Jassim et al. (1999) described a simple and robust technique to rapidly detect the hemoglobin alpha (T-Saudi) allele. A total of 32 individuals with proven Hb H disease were studied using a novel mismatched-primer PCR-RFLP approach. This technique involves performing PCR with one of the primers having a deliberately introduced mismatch. The mismatch introduces a StuI restriction enzyme site into the product, which can be cleaved using the restriction enzyme. Hb H levels in the analyzed patients ranged between 5-25% due to homozygosity for the alpha (T-Saudi) allele and compound and simple heterozygosity for various alpha thalassemia alleles. Jassim et al. (1999) indicated that compound heterozygotes for -alpha (3.7) and alpha (T-Saudi) mutations will provide a false homozygous pattern for alpha (T-Saudi) mutations.

Two years later, Jassim et al. (2001) utilized PCR amplification, PCR-RFLP, and differential PCR amplification to study the alpha-globin gene in 56 unrelated alpha-thalassemia individuals (age ranging from 14 days to 78 years). With the exception of two, all the other patients were found to have low MCV, MCH, and HbA2. The two exceptional cases were found to have concurrent beta-thalassemia or sickle cell trait. A total of five different alleles were found in the patient population. Of these, the alpha T-Saudi alpha allele was found to be the most common (53%), followed by the deletional -alpha (3.7 kb) allele (32%). The authors conceded that the high frequency of the Saudi allele could be due to a recruitment bias. Other alleles detected were alpha Hph alpha (12%), alpha T-Turkish alpha (1%) and -alpha (4.2 kb) allele (2%). Ten different genotype combinations were found in the study. Of these, homozygosity for the Saudi allele was responsible for all but three cases of HbH. Of the exceptions, one was heterozygous for the Saudi and the Turkish allele. Since both these alleles are poly A signal mutations, the severe phenotype is understandable. The second case was compound heterozygous for -alpha 3.7 and the Saudi allele, whereas the third exceptional case was homozygous for the -alpha 3.7 allele. Jassim et al. (2001) postulated that in both these cases, the -alpha 3.7 allele may be harboring an additional thalassemia mutation. [Jassim N, Al-Arrayed S, Gerard N, Al-Mukharraq H, Al-Ajami A, Ducrocoq R, Nagel RL, Krishnamoorthy R. Molecular basis of alpha-thalassemia in Bahrain. Bahrain Med Bull 2001; 23(1):3-7.]
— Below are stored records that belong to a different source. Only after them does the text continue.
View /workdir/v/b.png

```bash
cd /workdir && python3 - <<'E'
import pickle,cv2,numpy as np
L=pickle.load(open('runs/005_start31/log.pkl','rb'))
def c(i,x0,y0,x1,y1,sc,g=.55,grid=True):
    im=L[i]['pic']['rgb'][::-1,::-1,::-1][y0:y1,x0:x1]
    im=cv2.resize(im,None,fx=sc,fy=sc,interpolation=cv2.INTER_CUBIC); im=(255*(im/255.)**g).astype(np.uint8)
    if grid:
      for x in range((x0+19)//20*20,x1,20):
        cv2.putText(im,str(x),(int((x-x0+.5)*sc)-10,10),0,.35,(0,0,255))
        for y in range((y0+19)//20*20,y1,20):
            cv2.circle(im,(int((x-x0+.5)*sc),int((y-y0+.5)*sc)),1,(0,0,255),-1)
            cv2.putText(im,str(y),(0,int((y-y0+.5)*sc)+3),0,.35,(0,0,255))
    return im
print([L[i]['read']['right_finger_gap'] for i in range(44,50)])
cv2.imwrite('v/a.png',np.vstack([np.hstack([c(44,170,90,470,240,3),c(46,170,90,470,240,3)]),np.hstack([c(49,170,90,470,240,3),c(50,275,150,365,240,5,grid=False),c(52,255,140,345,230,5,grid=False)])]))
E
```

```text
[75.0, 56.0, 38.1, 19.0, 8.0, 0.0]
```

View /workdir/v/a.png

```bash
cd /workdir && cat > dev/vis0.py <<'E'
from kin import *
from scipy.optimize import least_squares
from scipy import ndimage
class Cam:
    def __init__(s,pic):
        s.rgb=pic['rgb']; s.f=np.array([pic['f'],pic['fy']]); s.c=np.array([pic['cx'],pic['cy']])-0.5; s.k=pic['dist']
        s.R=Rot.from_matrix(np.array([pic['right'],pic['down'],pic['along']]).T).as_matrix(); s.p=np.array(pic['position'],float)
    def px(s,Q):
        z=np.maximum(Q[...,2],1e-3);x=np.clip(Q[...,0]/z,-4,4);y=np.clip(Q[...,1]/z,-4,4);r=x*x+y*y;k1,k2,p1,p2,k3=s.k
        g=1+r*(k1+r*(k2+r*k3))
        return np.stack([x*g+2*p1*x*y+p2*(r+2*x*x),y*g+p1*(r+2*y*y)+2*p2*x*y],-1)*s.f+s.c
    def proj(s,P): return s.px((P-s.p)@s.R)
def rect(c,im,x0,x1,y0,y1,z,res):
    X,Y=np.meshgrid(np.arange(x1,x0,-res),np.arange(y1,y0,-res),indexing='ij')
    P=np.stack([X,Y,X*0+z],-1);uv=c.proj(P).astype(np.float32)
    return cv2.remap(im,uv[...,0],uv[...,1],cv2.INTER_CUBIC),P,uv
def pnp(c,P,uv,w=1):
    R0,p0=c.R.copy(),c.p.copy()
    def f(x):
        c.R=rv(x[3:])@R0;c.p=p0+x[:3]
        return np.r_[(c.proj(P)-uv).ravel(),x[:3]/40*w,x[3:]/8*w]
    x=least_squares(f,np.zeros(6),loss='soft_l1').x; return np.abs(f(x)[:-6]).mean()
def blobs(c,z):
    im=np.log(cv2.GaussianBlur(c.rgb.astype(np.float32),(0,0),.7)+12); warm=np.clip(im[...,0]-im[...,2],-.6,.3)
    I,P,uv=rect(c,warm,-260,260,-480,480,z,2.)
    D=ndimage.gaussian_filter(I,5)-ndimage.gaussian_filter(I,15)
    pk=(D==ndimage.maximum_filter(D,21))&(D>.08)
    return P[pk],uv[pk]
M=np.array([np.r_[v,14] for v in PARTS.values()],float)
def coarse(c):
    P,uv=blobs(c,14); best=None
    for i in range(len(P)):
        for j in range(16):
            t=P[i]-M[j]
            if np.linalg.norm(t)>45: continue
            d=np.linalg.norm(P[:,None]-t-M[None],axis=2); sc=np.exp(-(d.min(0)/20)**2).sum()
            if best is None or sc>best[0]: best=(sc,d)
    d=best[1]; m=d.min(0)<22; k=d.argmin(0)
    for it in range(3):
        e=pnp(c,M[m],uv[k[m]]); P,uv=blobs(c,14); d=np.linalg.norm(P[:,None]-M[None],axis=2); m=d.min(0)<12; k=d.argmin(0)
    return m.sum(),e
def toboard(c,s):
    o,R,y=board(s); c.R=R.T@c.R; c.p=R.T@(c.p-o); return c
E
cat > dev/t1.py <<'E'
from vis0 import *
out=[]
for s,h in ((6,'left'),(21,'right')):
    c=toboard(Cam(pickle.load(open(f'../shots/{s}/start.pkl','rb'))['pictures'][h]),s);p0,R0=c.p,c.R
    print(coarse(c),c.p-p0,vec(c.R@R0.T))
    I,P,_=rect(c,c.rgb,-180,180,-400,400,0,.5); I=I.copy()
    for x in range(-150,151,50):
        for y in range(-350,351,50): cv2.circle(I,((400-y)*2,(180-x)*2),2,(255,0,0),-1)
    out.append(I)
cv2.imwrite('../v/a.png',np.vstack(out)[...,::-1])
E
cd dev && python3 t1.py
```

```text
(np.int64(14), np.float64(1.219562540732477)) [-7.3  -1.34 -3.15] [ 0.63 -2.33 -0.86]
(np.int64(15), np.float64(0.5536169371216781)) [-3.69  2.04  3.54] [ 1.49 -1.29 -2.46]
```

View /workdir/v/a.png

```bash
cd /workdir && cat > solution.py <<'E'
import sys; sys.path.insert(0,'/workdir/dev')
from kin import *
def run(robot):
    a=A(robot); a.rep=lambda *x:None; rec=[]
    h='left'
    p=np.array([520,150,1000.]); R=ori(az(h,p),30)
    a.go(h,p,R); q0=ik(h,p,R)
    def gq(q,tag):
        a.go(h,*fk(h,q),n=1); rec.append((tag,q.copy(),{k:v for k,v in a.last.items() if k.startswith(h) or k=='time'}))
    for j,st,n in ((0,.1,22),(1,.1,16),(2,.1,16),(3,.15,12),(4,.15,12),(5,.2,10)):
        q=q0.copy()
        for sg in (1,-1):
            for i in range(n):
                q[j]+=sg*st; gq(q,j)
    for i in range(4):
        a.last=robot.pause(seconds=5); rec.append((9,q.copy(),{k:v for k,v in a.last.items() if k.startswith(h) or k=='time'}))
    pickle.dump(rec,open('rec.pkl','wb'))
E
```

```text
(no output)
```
Adekile et al. (1994) characterized the alpha thalassemia determinants among Kuwaiti Arabs. PCR, hybridization and DNA sequencing techniques were used to analyze 64 alpha-thalassemia chromosomes. Three mutations were identified in 30 chromosomes from patients with HbH disease. These were: Poly A signal mutation in alpha 2-globin gene (86.7%), -alpha (3.7 Kb deletion; 10%), and alpha-5nt alpha (3.3%).